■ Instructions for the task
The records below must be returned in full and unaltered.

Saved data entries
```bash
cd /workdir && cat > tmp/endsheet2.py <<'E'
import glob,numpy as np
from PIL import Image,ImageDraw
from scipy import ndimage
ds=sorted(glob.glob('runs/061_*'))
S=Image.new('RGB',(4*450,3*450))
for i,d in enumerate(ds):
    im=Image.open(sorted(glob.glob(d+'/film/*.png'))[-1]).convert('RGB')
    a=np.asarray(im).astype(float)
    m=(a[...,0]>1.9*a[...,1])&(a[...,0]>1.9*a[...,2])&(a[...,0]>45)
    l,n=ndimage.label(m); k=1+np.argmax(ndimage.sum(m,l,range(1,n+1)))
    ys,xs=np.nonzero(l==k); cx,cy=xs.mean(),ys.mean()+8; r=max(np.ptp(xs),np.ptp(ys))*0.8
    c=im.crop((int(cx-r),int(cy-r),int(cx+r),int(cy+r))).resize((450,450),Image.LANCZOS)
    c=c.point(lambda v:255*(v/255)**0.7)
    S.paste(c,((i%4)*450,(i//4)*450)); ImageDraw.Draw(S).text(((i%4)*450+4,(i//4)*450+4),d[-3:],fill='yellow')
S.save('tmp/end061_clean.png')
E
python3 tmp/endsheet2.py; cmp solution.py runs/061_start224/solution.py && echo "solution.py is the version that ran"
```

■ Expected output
```bash
cd /workdir && cat > tmp/endsheet2.py <<'E'
import glob,numpy as np
from PIL import Image,ImageDraw
from scipy import ndimage
ds=sorted(glob.glob('runs/061_*'))
S=Image.new('RGB',(4*450,3*450))
for i,d in enumerate(ds):
    im=Image.open(sorted(glob.glob(d+'/film/*.png'))[-1]).convert('RGB')
    a=np.asarray(im).astype(float)
    m=(a[...,0]>1.9*a[...,1])&(a[...,0]>1.9*a[...,2])&(a[...,0]>45)
    l,n=ndimage.label(m); k=1+np.argmax(ndimage.sum(m,l,range(1,n+1)))
    ys,xs=np.nonzero(l==k); cx,cy=xs.mean(),ys.mean()+8; r=max(np.ptp(xs),np.ptp(ys))*0.8
    c=im.crop((int(cx-r),int(cy-r),int(cx+r),int(cy+r))).resize((450,450),Image.LANCZOS)
    c=c.point(lambda v:255*(v/255)**0.7)
    S.paste(c,((i%4)*450,(i//4)*450)); ImageDraw.Draw(S).text(((i%4)*450+4,(i//4)*450+4),d[-3:],fill='yellow')
S.save('tmp/end061_clean.png')
E
python3 tmp/endsheet2.py; cmp solution.py runs/061_start224/solution.py && echo "solution.py is the version that ran"
```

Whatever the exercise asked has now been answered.